My Lords, the amendment to paragraph 3(5) of Schedule 2 is to address ambiguity in the drafting and clarify that, in a case where the tenancy begins after the beginning of the first relevant year but not at the beginning of the second or third relevant year, the rent should be calculated in the following relevant year. The amendment also removes a redundant cross-reference to paragraph 3(2), which is a drafting error we had regrettably not spotted previously.
I would like to inform the House that a number of social housing providers have alerted us to an unintended consequence of the government amendment brought forward on Report, which sought to enable continuation of existing policy that affordable rents are inclusive of service charge when determined on the percentage of market rent principle, but exclusive of service charge when determined on the social rent model. We have looked at this and agree there is an issue in the drafting that we need to address. The Government will therefore be seeking to do so during Commons Consideration of Lords Amendments. I thank the providers who raised that issue with us, and apologise to the House that this has come up at such a late stage, and that we are dealing with it in this way.

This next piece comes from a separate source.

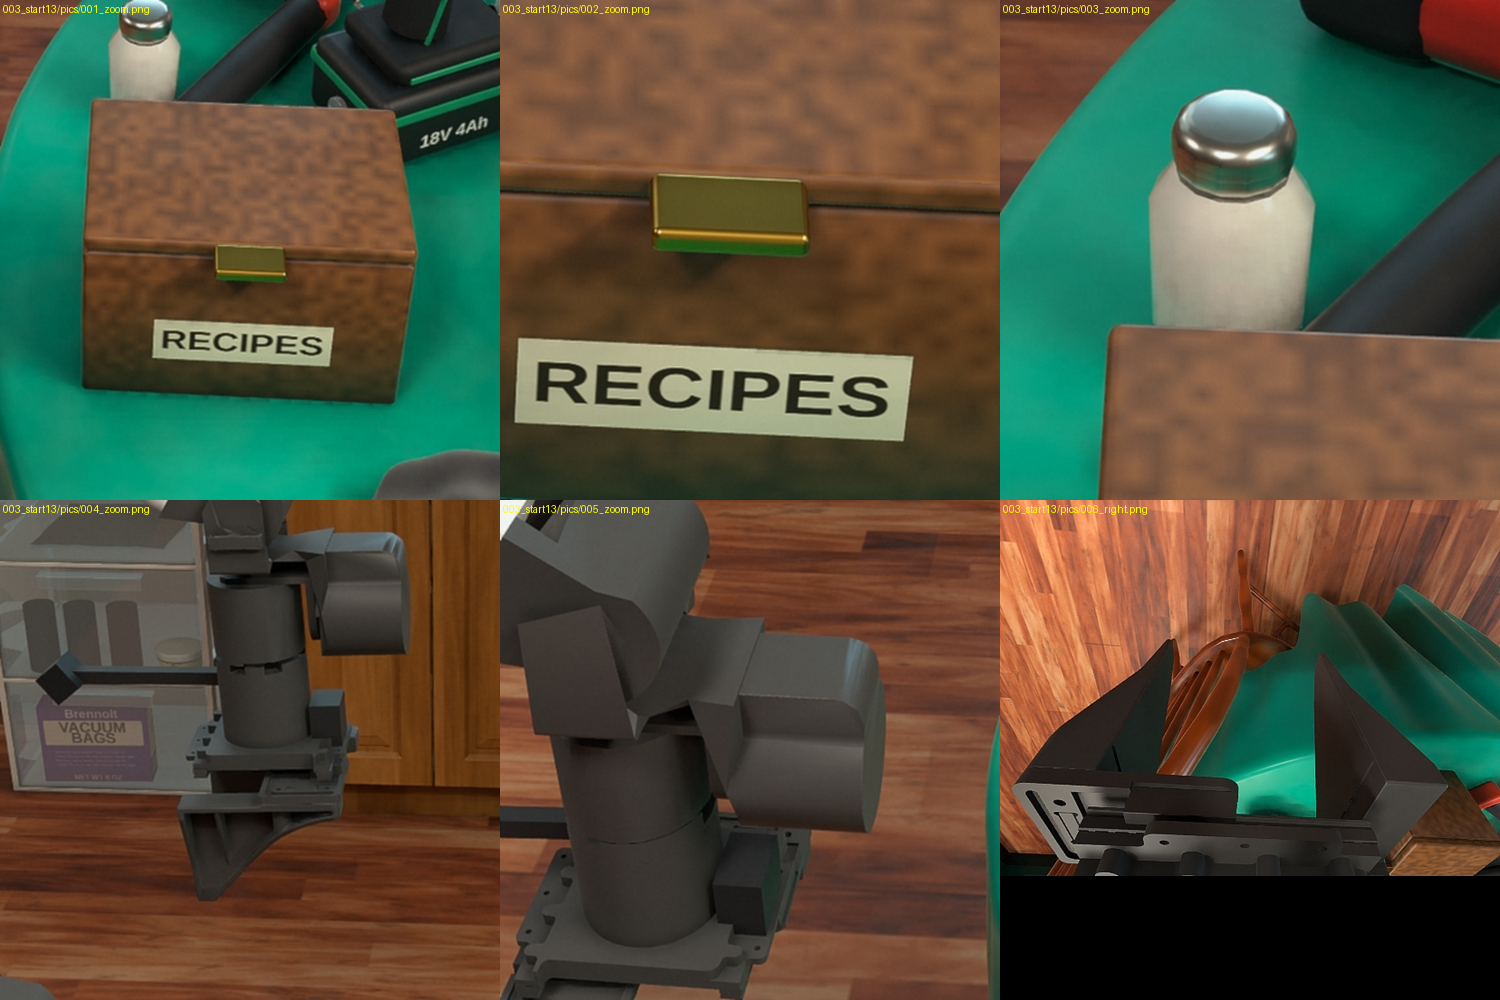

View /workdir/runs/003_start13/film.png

The Bill returns to the other place without the proposed changes to the ESA WRAG, and the limited capability for work element in universal credit. It also now places a requirement on the Government to publish and report on income measures of child poverty. In sending these amendments back, the Cross-Benchers, in particular, have sent a clear message and I will say only this: there will now be a process between the two Houses, as is conventional. We have discussed many other matters during the passage of the Bill. Many of them are important and we will continue to reflect on them and seek to obtain the best outcomes we can. I beg to move.